Really? She thinks I could be a fallen angel? That's ridiculous.

Really? She thinks I could be a fallen angel? That’s ridiculous.

And now, the main reason to watch this show; Christopher Marlowe. Marlowe, rock-star playwright, professional bad-boy and government spy, gets drawn into the intrigue surrounding the “playwright with the cut hand” and is a major player, at least in the first two episodes. He is tempter, offering Shakespeare a Faustian bargain (see what I did there? Because Marlowe wrote… oh, never mind); if Shakespeare wants money, power and fame, he should inform on his cousin. Jamie Campbell Bower plays Marlowe, and he is so beautiful that it’s almost a distraction. He’s also plunged into the role headfirst, playing Marlowe as practically a fallen angel… one who feels he has he the right to decide who is worthy of living and who isn’t. I think defiant atheist Marlowe would like this depiction. I look forward to seeing the mentor/rival relationship progress. Since the show isn’t following history, maybe Marlowe will escape the historical character’s fate and there will be a spinoff.

I bet I could write a play.

I bet I could write a play.

So… Will is an active Catholic; women are allowed to perform on stage; Anne Hathaway is about the same age as Will Shakespeare; Robert Greene spouted his famous “upstart crow” comment in a tavern rather than writing it in a pamphlet; clothing is completely inconsistent for the period.
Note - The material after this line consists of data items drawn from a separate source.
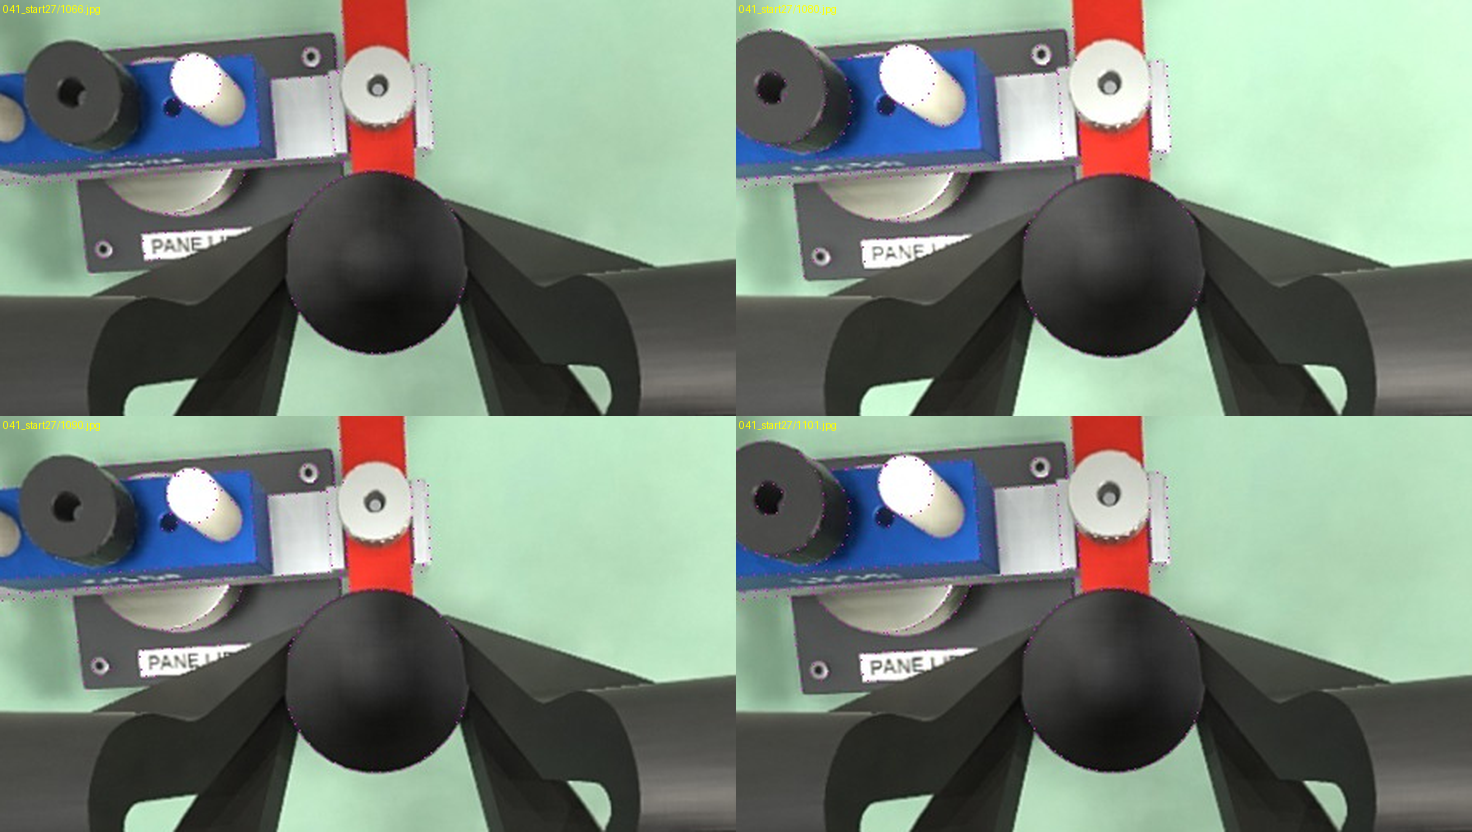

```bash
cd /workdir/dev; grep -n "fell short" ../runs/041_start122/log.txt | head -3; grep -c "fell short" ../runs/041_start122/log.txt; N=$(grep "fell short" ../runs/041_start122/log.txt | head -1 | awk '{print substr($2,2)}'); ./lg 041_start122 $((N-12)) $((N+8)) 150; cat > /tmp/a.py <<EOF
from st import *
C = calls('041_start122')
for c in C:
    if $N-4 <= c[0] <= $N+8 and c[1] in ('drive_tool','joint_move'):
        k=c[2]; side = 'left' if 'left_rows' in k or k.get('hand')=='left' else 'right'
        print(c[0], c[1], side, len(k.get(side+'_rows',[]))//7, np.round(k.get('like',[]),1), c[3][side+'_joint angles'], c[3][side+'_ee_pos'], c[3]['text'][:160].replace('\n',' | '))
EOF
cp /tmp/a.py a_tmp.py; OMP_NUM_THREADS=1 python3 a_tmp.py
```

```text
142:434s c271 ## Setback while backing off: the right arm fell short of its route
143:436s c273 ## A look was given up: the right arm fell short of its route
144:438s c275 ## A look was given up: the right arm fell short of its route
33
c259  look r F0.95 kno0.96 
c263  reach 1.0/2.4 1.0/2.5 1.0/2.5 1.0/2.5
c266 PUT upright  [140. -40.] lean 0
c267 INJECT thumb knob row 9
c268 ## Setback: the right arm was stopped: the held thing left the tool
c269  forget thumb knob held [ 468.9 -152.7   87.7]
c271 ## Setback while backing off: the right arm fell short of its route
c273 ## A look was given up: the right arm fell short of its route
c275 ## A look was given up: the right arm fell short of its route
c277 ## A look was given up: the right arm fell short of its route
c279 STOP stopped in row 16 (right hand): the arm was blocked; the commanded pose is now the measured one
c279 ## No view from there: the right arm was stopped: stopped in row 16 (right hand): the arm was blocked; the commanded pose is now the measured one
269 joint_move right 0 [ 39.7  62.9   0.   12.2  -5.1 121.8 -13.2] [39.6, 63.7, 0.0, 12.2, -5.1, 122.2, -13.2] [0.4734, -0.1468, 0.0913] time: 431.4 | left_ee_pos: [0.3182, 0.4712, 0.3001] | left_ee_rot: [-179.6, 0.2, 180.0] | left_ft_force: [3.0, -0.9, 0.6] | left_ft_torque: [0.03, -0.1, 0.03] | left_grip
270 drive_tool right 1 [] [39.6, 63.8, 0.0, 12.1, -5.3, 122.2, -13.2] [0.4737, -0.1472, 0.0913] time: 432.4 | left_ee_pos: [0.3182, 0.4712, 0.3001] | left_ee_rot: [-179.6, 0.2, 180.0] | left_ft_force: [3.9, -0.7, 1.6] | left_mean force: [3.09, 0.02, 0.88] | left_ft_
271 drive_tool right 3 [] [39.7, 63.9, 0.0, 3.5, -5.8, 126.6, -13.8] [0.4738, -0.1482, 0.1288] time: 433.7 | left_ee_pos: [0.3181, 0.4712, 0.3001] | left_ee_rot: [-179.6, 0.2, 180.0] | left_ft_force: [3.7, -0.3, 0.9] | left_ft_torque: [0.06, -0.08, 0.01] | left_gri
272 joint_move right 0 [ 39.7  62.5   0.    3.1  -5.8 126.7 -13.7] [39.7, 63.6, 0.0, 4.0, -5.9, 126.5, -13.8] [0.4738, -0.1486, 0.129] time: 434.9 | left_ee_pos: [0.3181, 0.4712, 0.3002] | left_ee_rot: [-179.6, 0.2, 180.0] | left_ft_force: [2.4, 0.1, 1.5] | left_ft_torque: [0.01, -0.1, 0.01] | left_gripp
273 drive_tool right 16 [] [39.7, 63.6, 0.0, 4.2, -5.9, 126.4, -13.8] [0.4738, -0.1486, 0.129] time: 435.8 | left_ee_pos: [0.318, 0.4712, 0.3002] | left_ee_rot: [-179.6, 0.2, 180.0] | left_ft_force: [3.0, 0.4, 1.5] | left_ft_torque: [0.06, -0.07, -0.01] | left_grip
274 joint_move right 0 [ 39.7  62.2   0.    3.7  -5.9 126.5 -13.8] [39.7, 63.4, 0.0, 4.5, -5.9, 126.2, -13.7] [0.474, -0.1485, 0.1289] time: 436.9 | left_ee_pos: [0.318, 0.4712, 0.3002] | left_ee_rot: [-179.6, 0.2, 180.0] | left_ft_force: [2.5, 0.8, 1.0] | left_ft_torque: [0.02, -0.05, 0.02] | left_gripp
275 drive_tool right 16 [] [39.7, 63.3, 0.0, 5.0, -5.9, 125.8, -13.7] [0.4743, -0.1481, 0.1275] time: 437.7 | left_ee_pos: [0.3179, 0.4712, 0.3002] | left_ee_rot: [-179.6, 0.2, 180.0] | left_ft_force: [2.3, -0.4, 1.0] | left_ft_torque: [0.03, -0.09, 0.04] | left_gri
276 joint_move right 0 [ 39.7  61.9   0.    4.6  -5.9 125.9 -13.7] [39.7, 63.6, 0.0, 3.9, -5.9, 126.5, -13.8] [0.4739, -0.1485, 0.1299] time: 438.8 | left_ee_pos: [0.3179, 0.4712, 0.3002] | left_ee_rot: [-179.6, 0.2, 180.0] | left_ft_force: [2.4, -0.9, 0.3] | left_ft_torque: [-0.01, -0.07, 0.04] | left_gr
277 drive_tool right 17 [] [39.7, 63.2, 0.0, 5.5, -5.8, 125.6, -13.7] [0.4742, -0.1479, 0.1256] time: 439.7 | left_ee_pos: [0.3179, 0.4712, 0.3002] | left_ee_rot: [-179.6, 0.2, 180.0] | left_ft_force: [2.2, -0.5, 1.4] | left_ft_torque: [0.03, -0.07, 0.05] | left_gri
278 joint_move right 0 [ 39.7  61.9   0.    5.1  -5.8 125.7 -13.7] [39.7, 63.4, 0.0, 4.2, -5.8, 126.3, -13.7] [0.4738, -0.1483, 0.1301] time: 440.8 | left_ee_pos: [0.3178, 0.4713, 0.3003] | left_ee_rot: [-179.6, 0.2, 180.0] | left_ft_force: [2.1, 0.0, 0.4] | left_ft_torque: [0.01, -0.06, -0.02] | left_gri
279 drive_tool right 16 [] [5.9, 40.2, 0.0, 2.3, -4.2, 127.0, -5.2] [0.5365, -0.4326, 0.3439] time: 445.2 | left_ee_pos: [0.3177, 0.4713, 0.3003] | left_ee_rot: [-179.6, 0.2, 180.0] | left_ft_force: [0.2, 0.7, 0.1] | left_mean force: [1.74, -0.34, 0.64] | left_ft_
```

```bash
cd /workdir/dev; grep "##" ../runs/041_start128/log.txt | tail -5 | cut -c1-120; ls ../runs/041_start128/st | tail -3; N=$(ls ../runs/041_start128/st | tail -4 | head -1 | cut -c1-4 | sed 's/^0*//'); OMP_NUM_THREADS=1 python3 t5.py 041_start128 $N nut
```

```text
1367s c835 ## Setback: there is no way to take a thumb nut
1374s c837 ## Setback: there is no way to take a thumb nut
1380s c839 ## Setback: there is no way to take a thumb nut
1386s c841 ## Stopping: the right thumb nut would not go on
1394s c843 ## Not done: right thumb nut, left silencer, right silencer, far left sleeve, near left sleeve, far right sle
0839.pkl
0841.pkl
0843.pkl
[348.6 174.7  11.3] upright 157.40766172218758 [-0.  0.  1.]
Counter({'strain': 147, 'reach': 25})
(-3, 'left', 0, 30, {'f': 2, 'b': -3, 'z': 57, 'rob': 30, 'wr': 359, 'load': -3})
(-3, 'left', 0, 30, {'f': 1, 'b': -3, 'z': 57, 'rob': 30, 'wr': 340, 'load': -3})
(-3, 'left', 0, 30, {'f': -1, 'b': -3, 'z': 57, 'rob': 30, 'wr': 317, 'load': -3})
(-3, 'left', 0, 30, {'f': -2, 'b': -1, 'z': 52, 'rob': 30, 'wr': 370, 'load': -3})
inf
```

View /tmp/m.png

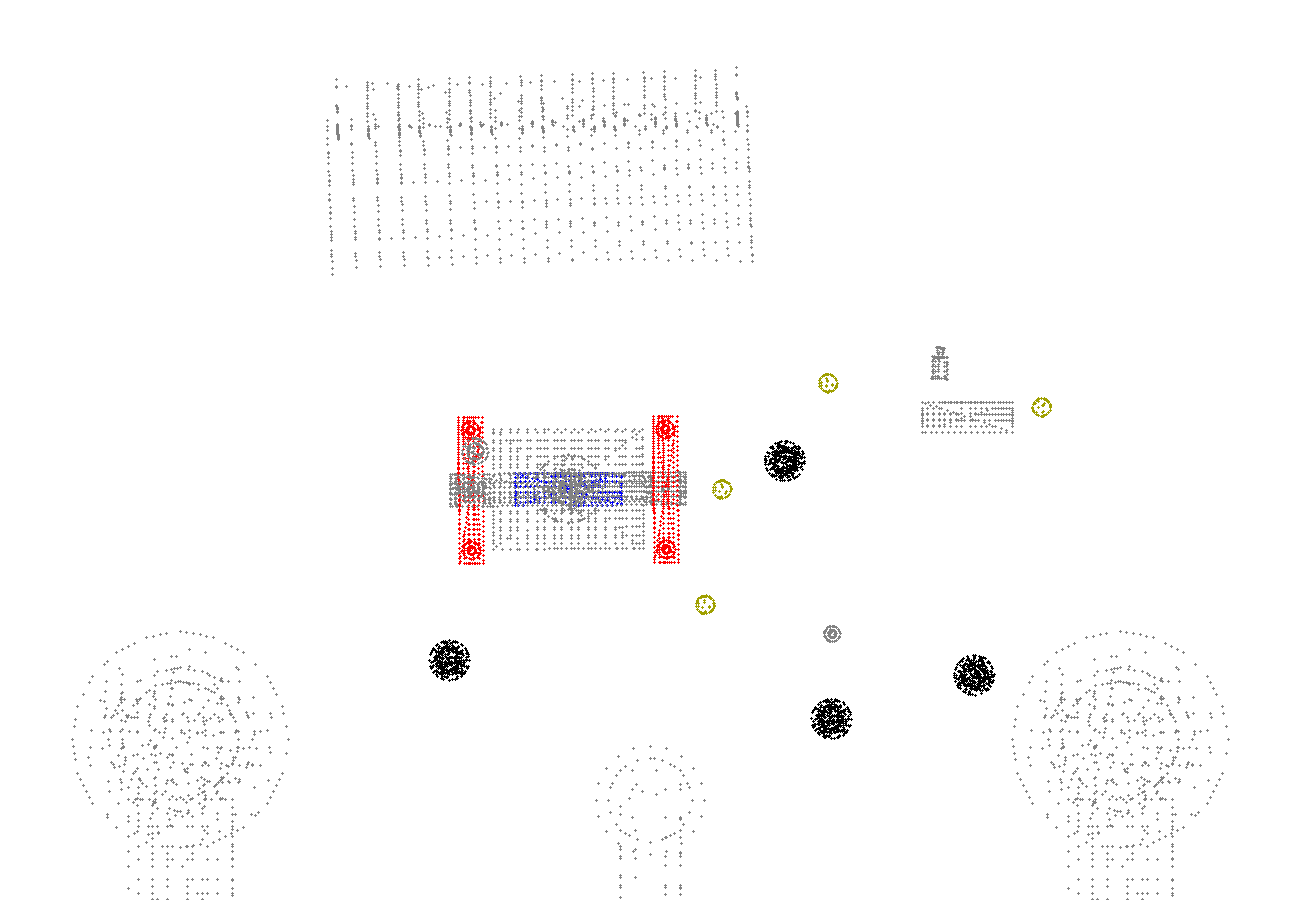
And… Will, jotting down words and phrases as he sees and hears things; Alice, staking out proto-feminist territory under a queen who turned her nation into an empire; Shakespeare and Robert Greene engaging in a poetry-slam duel in a tavern; the costumes; Marlowe; backstage, which is not Elizabethan at all, but evokes a real backstage; Richard Burbage, the leading man who can’t act; the half-dozen vulgar and hilarious puns on the name Shake-spear. If they keep delivering this, I’ll keep watching.

Uneasy lies the hand that holds the crown. Wait, that's not right.

Uneasy lies the hand that holds the crown. Wait, that’s not right.